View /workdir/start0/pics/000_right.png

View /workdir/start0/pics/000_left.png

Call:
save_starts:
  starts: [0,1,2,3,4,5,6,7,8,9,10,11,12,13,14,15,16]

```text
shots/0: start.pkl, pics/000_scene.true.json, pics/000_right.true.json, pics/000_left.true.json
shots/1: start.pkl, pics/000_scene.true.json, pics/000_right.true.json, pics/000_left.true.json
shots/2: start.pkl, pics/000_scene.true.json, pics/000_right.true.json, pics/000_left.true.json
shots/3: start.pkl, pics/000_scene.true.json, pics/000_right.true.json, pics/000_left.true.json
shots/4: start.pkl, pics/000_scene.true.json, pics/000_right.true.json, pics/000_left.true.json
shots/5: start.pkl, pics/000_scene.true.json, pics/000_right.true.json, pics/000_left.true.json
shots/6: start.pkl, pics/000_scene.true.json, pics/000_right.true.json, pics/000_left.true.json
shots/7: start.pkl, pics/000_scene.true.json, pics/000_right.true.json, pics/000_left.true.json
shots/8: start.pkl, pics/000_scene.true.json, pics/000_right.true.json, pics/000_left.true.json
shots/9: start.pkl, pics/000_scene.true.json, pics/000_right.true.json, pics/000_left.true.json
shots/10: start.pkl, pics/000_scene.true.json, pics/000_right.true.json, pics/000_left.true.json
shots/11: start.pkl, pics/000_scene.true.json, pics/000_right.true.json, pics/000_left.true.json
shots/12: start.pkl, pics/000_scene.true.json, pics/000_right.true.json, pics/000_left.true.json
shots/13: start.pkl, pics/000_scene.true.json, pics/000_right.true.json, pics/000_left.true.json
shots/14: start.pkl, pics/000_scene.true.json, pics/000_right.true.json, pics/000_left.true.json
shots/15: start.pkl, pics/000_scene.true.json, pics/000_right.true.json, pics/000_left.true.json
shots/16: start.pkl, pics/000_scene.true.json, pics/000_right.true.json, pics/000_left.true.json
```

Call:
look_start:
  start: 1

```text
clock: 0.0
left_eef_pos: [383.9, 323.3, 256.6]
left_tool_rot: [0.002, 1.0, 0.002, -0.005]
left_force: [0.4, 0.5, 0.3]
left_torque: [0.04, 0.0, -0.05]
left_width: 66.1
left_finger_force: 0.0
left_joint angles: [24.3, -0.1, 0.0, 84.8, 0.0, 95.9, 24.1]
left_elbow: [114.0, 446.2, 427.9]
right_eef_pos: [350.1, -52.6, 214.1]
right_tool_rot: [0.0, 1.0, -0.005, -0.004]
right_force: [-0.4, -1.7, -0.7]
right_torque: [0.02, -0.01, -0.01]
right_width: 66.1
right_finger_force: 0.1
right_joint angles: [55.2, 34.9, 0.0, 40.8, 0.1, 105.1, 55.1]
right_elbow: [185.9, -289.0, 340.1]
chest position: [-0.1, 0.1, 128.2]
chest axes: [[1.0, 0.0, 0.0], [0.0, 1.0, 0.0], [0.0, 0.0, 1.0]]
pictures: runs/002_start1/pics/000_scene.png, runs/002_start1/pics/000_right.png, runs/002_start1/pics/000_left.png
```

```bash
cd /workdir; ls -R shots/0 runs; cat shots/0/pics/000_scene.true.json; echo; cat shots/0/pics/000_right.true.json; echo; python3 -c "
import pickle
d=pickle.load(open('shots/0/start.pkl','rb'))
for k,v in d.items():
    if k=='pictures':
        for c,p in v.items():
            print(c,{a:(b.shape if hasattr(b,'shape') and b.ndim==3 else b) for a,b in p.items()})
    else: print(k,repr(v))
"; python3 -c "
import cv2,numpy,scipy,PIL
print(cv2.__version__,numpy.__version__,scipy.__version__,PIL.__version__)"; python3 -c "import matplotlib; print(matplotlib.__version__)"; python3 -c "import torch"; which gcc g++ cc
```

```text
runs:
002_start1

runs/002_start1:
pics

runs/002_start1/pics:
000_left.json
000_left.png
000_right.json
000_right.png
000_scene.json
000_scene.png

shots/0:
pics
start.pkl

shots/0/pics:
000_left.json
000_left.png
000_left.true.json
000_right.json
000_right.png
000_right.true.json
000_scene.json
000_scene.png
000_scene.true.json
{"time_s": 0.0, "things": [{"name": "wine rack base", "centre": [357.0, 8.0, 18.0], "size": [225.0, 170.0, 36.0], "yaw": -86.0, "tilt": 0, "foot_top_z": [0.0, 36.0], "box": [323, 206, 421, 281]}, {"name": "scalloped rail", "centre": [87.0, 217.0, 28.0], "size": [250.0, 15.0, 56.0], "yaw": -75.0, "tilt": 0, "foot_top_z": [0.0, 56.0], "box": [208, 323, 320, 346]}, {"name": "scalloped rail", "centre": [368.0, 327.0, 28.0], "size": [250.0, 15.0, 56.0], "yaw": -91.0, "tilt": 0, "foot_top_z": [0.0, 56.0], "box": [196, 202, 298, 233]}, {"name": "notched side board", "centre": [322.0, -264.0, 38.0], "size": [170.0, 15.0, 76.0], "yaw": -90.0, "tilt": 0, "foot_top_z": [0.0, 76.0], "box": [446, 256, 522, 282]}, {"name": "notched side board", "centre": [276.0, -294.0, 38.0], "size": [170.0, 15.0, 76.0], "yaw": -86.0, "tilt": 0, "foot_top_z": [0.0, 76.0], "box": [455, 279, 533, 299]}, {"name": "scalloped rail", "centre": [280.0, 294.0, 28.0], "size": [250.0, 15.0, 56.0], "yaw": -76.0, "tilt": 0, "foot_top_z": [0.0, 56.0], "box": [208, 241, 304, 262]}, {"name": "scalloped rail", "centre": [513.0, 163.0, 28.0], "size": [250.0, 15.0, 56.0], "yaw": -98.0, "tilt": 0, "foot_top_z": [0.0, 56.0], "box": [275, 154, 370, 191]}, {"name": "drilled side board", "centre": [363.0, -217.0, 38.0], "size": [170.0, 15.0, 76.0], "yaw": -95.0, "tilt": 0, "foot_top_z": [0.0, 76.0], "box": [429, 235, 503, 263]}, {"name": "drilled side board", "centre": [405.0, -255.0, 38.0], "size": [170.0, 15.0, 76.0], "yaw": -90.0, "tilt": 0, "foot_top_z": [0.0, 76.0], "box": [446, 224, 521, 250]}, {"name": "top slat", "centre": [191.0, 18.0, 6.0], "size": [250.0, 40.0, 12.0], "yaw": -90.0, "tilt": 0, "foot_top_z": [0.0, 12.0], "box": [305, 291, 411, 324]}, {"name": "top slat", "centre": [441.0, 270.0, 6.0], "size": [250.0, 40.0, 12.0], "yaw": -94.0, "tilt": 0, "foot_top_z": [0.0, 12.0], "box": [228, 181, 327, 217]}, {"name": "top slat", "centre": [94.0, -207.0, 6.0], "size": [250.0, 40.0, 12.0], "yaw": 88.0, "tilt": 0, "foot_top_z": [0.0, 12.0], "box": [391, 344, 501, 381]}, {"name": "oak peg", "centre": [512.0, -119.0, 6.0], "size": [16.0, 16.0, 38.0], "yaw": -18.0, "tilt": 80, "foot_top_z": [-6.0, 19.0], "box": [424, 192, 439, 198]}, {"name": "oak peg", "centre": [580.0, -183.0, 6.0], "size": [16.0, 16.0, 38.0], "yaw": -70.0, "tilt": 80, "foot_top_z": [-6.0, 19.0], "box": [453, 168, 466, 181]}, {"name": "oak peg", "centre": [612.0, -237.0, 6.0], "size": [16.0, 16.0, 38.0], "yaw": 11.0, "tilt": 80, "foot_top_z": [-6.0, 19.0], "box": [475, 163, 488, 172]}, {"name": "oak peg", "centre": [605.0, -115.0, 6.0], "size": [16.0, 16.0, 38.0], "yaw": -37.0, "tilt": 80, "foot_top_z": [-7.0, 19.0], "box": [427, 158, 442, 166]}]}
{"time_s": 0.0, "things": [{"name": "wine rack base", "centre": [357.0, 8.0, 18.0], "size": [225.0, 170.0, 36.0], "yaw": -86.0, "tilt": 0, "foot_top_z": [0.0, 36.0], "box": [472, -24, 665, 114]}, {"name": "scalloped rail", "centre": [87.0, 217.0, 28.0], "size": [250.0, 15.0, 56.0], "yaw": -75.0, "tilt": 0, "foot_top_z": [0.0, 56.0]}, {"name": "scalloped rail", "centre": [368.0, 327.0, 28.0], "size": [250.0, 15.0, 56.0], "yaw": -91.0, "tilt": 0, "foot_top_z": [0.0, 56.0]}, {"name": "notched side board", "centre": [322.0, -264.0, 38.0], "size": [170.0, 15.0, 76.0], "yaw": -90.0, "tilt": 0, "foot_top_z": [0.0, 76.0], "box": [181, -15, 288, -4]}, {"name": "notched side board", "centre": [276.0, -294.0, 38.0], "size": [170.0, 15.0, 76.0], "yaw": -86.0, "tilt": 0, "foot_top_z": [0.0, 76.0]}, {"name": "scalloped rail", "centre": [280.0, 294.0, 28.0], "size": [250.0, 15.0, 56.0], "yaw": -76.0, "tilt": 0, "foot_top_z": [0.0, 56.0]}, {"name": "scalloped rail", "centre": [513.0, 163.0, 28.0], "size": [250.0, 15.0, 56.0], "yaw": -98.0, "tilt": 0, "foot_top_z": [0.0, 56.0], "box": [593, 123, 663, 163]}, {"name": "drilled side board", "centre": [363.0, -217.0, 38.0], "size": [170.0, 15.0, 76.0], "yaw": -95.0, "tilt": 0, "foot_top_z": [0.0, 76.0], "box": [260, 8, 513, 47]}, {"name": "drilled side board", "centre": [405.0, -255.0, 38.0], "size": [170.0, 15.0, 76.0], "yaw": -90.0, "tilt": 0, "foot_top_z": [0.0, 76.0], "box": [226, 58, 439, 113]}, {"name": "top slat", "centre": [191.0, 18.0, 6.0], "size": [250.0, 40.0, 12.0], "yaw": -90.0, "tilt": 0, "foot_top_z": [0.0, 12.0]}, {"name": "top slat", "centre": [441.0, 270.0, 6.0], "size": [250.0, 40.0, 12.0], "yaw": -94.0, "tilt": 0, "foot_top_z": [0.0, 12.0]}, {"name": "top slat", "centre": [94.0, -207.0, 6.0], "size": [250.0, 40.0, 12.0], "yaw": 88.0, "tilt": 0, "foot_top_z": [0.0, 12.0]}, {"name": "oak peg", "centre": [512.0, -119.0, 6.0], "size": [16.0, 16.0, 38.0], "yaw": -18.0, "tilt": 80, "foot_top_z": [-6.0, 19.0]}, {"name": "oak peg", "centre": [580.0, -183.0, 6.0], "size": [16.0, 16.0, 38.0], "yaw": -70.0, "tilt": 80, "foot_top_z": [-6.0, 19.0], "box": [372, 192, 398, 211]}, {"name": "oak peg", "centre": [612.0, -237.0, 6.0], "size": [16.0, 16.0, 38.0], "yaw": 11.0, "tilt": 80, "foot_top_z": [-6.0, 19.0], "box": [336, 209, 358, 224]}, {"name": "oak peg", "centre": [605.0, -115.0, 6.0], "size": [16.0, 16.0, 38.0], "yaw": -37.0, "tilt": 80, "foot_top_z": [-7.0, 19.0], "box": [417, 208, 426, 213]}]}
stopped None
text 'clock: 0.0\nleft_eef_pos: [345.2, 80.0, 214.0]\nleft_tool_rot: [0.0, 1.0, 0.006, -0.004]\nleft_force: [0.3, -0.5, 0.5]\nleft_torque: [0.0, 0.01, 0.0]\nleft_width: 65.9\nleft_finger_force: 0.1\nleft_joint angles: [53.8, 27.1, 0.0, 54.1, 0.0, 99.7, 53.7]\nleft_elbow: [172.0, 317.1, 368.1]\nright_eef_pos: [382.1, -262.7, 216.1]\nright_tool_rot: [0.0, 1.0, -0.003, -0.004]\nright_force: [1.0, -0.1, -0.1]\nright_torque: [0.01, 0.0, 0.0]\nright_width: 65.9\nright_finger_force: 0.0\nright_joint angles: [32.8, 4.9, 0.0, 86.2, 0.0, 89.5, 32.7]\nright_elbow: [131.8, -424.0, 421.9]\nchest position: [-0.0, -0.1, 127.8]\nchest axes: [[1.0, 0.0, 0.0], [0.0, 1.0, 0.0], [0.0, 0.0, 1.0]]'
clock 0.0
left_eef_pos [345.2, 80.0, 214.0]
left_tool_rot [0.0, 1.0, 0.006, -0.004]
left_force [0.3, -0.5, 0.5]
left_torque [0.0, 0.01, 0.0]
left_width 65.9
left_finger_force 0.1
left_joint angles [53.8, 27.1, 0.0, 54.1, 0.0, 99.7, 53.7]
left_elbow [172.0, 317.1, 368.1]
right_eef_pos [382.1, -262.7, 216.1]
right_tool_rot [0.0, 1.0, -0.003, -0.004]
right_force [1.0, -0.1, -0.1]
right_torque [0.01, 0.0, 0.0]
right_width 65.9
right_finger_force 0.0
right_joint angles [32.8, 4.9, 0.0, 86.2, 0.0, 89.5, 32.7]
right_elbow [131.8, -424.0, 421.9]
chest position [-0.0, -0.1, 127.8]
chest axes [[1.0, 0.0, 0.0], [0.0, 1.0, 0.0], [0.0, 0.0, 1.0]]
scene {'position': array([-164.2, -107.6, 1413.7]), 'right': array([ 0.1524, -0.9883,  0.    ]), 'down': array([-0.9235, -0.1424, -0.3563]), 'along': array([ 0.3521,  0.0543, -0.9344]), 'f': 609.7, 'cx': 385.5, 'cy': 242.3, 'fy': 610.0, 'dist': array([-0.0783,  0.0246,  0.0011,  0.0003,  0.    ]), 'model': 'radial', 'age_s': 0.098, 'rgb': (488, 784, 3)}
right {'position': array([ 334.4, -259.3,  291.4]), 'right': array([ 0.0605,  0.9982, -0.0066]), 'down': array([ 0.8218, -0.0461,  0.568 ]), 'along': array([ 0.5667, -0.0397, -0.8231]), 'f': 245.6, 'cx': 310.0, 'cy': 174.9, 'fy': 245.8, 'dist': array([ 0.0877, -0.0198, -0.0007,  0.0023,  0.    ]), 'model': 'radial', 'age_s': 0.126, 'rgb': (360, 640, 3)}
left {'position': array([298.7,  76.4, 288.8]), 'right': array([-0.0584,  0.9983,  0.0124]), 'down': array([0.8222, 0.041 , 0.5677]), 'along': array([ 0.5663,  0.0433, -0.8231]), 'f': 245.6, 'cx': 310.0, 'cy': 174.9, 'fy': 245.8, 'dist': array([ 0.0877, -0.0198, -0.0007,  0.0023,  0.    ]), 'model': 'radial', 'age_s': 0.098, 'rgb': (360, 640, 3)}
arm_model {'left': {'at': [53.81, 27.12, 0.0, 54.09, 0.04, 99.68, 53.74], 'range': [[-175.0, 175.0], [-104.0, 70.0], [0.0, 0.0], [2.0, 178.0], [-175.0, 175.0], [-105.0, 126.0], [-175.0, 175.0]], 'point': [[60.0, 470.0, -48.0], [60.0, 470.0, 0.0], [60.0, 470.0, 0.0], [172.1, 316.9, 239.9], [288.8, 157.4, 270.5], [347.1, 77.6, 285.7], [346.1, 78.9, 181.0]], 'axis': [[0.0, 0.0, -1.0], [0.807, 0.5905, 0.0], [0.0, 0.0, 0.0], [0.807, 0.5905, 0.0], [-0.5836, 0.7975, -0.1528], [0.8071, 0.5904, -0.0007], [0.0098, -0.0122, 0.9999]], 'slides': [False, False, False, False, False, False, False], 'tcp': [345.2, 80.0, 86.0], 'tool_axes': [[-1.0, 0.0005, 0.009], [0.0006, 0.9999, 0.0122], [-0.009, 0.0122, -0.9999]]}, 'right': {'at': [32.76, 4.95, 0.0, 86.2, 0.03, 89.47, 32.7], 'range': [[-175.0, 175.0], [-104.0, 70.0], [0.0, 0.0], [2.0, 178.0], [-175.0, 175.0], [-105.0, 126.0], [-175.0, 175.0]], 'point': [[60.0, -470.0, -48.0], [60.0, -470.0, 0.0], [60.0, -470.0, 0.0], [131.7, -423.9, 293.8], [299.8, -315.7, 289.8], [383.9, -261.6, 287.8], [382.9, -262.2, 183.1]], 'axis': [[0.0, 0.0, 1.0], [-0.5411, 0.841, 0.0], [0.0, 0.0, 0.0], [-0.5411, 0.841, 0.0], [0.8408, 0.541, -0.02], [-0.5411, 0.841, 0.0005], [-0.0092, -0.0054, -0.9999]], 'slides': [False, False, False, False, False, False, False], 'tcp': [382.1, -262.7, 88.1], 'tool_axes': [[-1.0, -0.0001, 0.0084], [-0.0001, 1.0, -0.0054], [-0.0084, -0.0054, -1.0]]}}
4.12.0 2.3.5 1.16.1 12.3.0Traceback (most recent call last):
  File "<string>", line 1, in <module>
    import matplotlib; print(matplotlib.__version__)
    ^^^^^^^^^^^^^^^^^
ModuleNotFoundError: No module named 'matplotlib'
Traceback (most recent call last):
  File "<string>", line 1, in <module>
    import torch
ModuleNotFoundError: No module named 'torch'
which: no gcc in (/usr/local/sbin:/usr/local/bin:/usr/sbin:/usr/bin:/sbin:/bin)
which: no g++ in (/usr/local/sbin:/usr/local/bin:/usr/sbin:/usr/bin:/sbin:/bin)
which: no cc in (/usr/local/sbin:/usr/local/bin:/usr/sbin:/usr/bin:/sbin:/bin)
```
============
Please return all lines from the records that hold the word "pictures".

pictures: runs/002_start1/pics/000_scene.png, runs/002_start1/pics/000_right.png, runs/002_start1/pics/000_left.png
    if k=='pictures':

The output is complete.